In June, after their solicitors had considered the amended grounds and supporting evidence, and in the face of their ongoing failure to fully respond to disclosure requests, the Home Office backed down and compromised the judicial review proceedings in Nelson’s favour. They agreed to grant Nelson indefinite leave to remain “outside the rules”, accepting that his case is exceptional. They also agreed to waive the application fee.
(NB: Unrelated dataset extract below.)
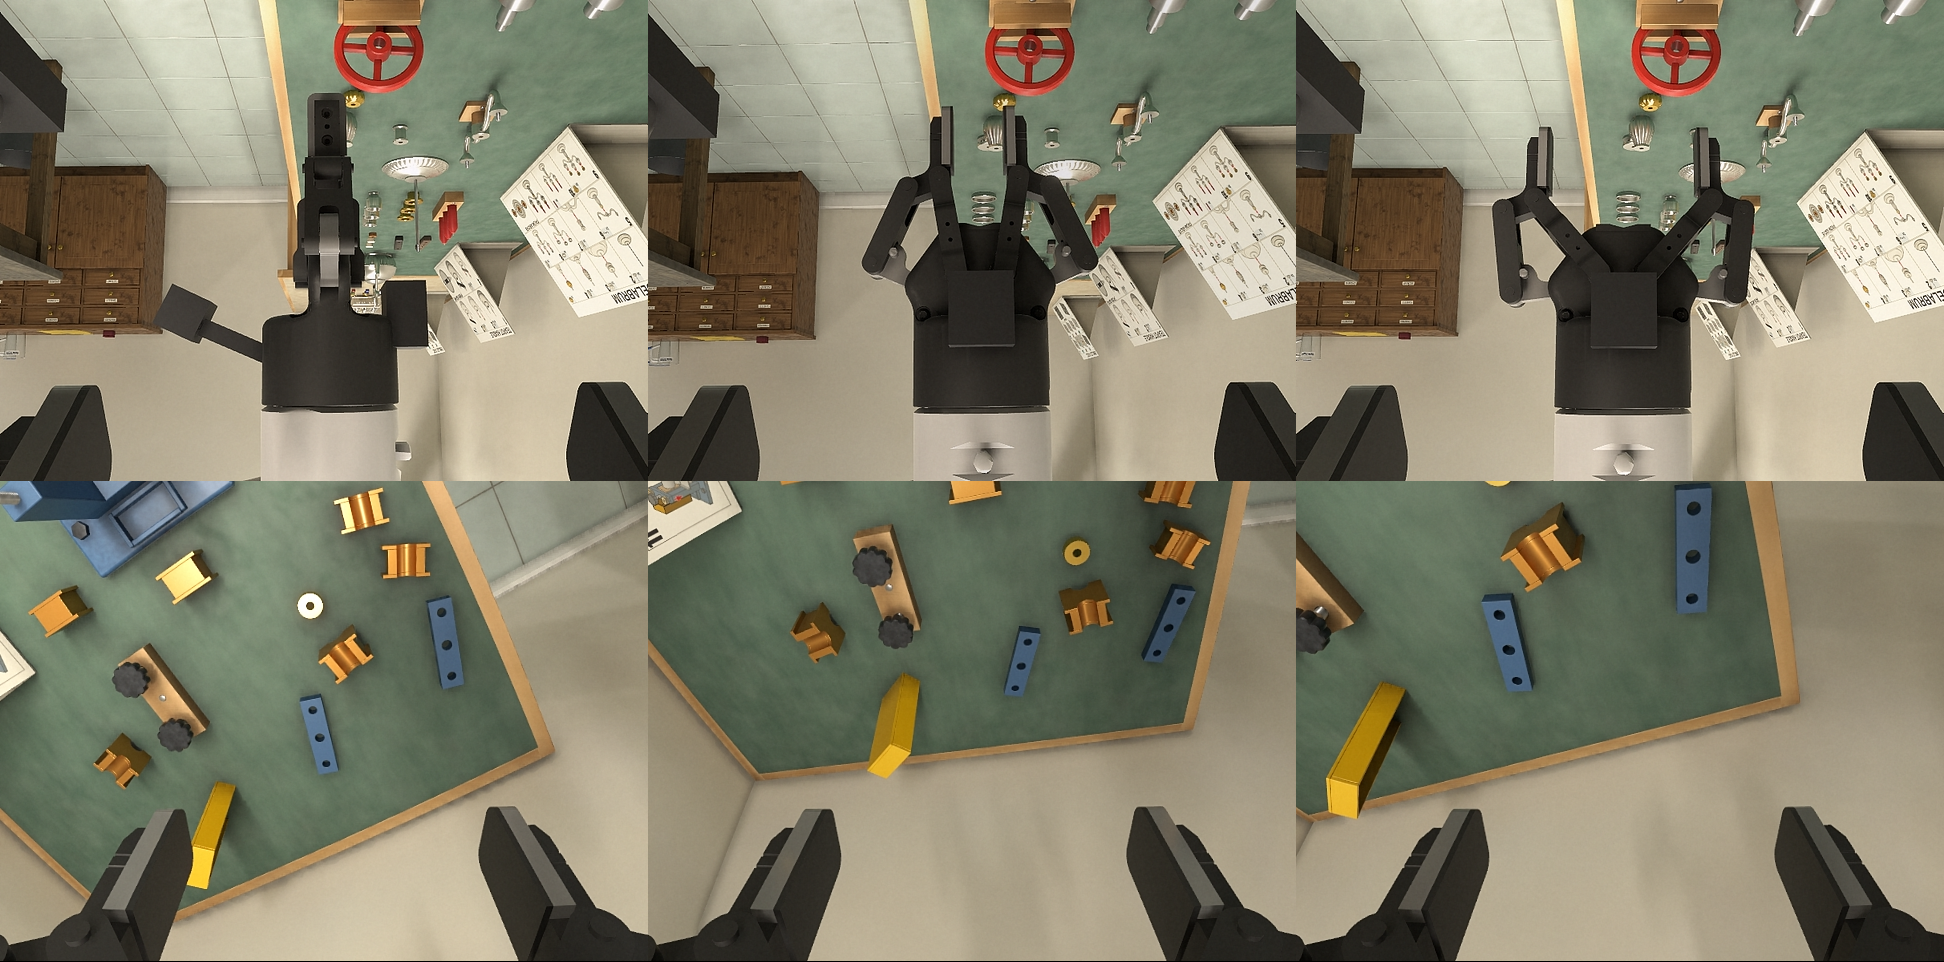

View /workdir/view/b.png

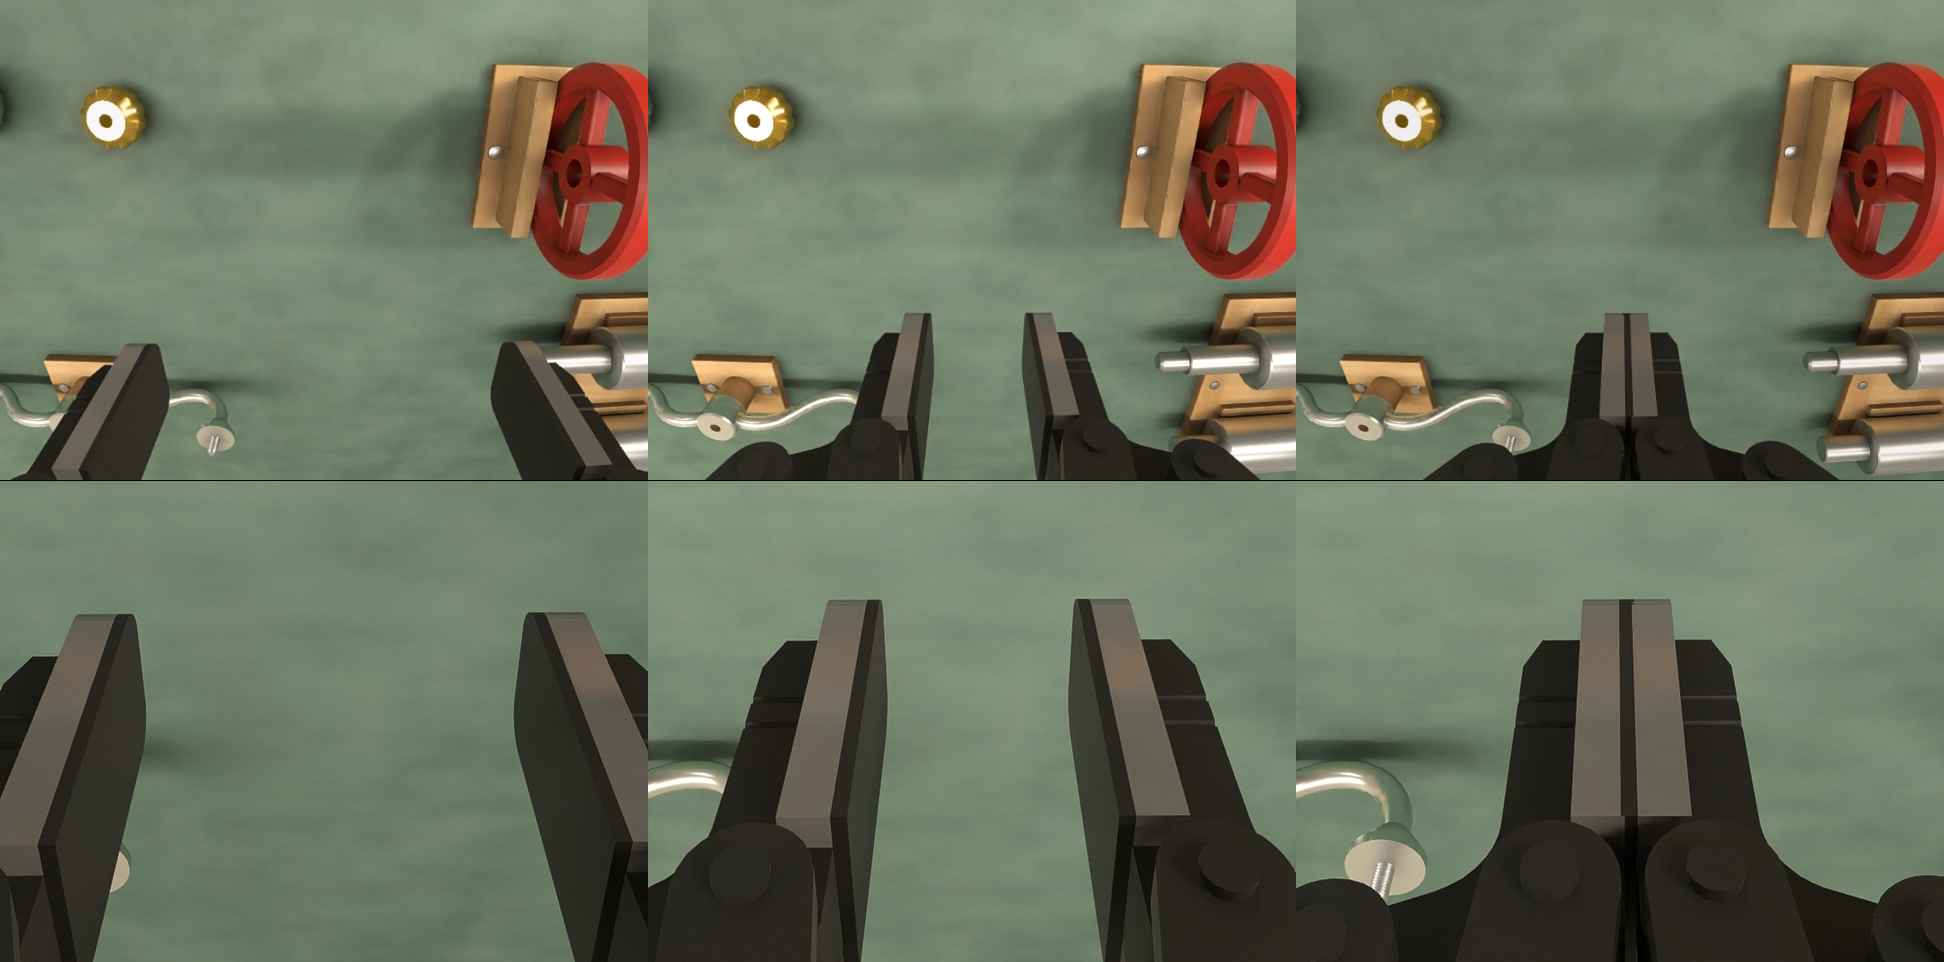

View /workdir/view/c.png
This was a huge victory for Nelson: the certainty and security of settled status in his retirement, after a lifetime spent at the heart of his local community. After one year of having indefinite leave to remain, he will be able to apply for British Citizenship. It also meant that the money the family raised through GoFundMe was donated to three North West charities: Wirral Foodbank, the Boaz Trust and the Clatterbridge Cancer Charity, rather than paying the Home Office’s legal costs.
Nelson had the energy to do another round of media interviews, and said: “I was so relieved that in the end, we have won the battle. Now we hope to win the war: for the authorities to agree that the 10-year route is inhuman, and abolish it or shorten it.”
The campaign continues
At GMIAU, we were utterly thrilled for Nelson and his family, and proud to have been part of this journey with them, with the right outcome for him at the end of it. What ultimately won the day – the legal challenge, the media scrutiny, the parliamentary intervention, or a combination of all three – we will never know.
But as Nelson said, the war isn’t over: because the Home Office settled the case, the court didn’t get to hear our argument against the policy and the ten year route itself. This is still something that needs to be taken forward. With Nelson and his family, we’re writing to Seema Malhotra, the Parliamentary Under-Secretary of State for Migration and Citizenship of the United Kingdom. We’re asking her to meet with us and to consider capping all routes to settlement at five years.
While there are other changes to the ten year route that are urgently needed, like scrapping visa fees and the No Recourse to Public Funds condition – shortening the route is our key ask, shared by other campaigning organisations. It would remove years of burden from people, and it would save resources for the Home Office, which faces severe delays in making decisions on fee waiver and leave to remain applications. It would mean that people like Nelson, already embedded in their communities, would not face that ten year “probationary period” of precarious status.
The policy work continues and there remains scope for others, like Nelson, to apply for indefinite leave to remain on a discretionary basis. The threshold is high, but as “A Punishing Process” and our casework shows, many people for many reasons find themselves with a set of exceptional circumstances and a viable argument to show that a probationary period of ten years is irrational.
The key question: why should someone whose life and future lies here in the UK need to endure ten years of precarious status and pay thousands of pounds before they can settle? still needs to be answered by the courts and ultimately by Parliament.
GMIAU would like to thank Rowena Moffatt of Doughty Street Chambers for all her support with the legal challenge.
This article was co-authored by Rivka Shaw. Rivka Shaw has been a Policy Officer at Greater Manchester Immigration Aid Unit since 2020. She works with people affected by immigration controls to research and document immigration injustice in the North West, and to advocate and campaign for change.